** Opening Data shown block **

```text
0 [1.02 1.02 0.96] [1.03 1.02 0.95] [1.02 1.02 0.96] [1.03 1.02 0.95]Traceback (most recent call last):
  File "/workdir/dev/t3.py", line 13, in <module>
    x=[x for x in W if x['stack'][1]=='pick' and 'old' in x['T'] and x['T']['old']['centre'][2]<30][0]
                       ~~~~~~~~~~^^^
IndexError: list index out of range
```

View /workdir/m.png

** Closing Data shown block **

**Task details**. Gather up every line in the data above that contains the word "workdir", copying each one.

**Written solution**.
  File "/workdir/dev/t3.py", line 13, in <module>
View /workdir/m.png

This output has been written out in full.